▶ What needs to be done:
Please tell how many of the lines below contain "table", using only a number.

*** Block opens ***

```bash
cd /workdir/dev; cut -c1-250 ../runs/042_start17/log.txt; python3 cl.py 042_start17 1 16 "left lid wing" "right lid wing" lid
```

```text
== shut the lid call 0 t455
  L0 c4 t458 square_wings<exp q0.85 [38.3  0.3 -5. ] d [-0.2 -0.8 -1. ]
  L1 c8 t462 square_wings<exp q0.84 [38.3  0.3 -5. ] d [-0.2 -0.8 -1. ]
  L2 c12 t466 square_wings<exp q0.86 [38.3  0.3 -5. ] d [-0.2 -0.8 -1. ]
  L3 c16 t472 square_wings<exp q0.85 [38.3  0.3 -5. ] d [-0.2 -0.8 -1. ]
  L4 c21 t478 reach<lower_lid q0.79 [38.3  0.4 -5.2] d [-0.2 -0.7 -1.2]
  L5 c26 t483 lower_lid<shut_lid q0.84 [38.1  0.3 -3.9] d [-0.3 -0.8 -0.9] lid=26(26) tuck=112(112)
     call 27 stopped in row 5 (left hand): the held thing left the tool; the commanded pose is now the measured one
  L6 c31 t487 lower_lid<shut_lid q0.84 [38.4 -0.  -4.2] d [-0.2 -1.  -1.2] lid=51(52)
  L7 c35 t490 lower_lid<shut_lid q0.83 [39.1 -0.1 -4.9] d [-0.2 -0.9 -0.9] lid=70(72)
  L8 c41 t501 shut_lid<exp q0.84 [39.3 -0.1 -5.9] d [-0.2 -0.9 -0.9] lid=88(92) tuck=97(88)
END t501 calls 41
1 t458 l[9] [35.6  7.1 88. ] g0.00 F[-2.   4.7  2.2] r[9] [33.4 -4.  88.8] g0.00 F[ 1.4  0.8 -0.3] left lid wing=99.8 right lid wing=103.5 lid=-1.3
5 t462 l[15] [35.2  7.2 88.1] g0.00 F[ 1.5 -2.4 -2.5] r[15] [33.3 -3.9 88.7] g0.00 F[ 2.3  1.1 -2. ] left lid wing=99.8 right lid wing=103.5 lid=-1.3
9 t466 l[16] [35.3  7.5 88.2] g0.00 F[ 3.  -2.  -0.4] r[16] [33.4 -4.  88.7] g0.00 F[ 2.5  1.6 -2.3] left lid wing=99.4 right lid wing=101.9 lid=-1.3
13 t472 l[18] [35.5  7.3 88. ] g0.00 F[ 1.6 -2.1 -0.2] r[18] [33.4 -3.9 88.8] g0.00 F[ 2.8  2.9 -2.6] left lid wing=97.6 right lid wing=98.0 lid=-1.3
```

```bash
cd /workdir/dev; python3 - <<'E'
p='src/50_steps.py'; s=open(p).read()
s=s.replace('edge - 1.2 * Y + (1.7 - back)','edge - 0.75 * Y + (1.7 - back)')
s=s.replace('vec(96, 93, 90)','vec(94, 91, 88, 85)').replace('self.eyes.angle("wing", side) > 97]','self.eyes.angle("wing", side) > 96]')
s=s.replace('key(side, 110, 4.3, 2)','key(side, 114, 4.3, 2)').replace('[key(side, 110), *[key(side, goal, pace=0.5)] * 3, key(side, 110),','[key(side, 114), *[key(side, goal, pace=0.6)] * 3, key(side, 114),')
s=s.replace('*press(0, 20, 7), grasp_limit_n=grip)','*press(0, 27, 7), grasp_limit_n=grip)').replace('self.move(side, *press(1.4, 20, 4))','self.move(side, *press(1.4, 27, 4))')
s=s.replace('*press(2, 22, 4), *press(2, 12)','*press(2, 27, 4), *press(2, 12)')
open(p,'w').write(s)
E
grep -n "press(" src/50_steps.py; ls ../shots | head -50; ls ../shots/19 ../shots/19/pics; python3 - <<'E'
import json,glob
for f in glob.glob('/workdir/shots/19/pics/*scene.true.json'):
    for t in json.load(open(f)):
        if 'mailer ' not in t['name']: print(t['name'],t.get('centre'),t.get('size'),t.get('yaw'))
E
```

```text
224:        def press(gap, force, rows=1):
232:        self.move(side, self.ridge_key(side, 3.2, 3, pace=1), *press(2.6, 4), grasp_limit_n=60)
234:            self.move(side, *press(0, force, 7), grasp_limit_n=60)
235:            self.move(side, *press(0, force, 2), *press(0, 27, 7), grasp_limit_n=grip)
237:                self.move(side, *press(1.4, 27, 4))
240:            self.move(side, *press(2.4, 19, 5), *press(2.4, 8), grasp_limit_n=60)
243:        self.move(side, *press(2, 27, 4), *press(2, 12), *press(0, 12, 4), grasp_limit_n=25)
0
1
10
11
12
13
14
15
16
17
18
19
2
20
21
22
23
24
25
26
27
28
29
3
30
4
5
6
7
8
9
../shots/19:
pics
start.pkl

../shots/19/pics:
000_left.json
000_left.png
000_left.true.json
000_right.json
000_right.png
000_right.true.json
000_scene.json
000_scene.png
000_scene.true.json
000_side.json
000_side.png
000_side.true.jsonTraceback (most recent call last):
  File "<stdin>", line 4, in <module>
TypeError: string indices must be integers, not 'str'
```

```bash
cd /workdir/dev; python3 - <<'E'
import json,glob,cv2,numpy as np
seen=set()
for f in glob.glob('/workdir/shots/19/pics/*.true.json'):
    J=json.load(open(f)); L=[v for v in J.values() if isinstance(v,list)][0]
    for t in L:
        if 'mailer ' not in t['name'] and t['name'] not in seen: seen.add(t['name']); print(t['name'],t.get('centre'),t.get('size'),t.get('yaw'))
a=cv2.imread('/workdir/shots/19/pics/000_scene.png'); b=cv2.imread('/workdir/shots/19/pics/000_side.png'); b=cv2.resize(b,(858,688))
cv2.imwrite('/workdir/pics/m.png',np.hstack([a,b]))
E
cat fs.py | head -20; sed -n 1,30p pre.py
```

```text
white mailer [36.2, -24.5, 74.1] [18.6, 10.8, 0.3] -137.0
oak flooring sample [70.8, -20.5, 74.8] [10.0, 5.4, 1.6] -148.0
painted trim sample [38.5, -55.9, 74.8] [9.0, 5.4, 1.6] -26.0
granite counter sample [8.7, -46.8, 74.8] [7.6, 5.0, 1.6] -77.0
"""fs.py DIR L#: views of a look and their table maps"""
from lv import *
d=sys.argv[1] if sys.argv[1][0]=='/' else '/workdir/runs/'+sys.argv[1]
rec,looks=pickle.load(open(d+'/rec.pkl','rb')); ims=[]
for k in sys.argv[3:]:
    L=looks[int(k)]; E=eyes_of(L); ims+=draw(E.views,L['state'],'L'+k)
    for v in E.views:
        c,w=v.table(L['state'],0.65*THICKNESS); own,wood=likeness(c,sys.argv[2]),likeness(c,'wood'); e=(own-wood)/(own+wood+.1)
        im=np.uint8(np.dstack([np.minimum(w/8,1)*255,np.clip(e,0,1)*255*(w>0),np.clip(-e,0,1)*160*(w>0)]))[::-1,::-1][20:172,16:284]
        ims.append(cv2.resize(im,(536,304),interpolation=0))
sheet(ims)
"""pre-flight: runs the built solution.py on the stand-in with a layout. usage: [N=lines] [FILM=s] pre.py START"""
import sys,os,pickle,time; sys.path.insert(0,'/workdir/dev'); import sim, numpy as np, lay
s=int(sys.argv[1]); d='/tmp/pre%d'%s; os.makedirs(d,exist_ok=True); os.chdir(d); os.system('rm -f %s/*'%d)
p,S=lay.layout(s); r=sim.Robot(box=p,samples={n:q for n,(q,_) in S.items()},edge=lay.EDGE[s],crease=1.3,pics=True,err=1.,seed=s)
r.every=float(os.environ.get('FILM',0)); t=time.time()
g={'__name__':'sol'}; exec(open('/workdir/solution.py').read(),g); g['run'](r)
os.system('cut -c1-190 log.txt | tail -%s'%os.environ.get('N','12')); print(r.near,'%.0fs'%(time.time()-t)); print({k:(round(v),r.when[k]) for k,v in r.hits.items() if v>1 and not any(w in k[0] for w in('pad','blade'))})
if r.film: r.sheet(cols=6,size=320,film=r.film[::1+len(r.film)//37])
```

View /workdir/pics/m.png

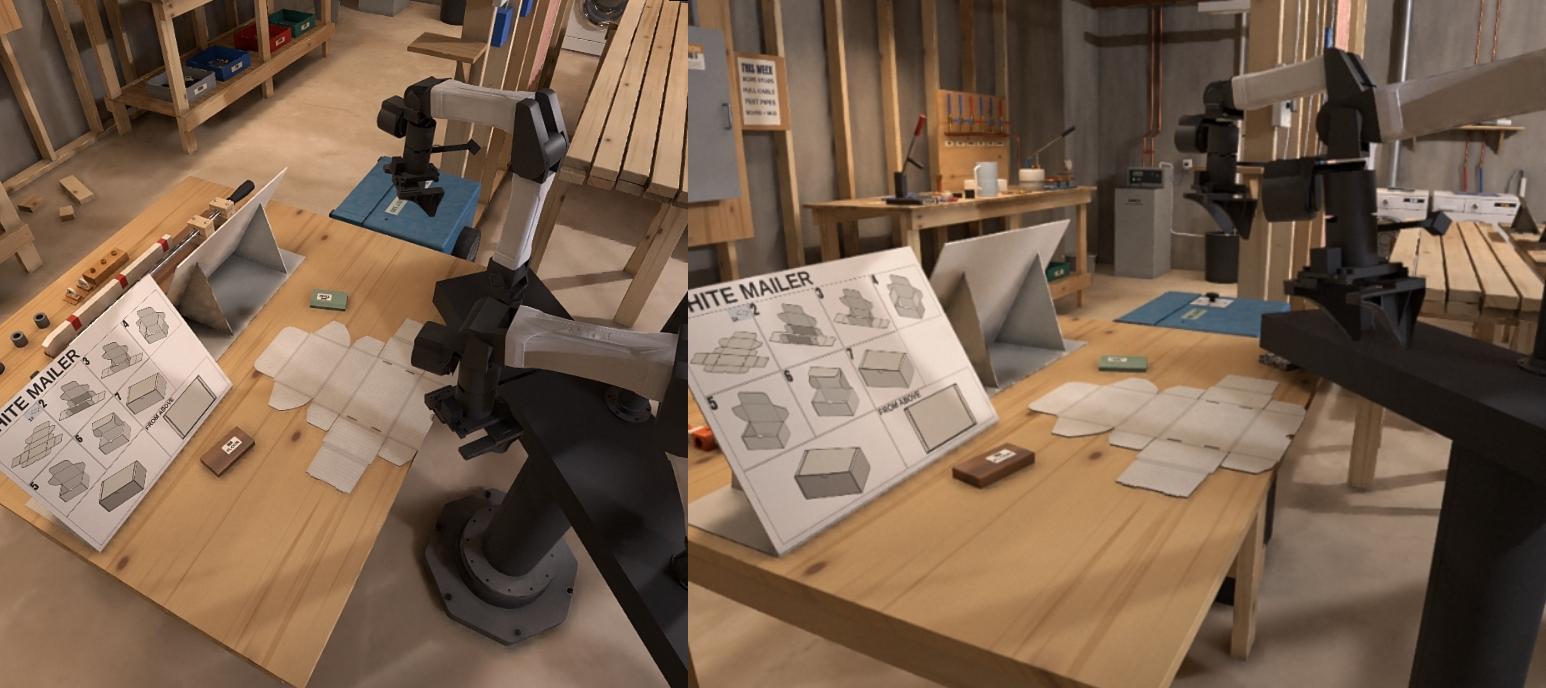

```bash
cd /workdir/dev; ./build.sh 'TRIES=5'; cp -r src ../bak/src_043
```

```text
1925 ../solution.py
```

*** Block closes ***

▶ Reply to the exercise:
2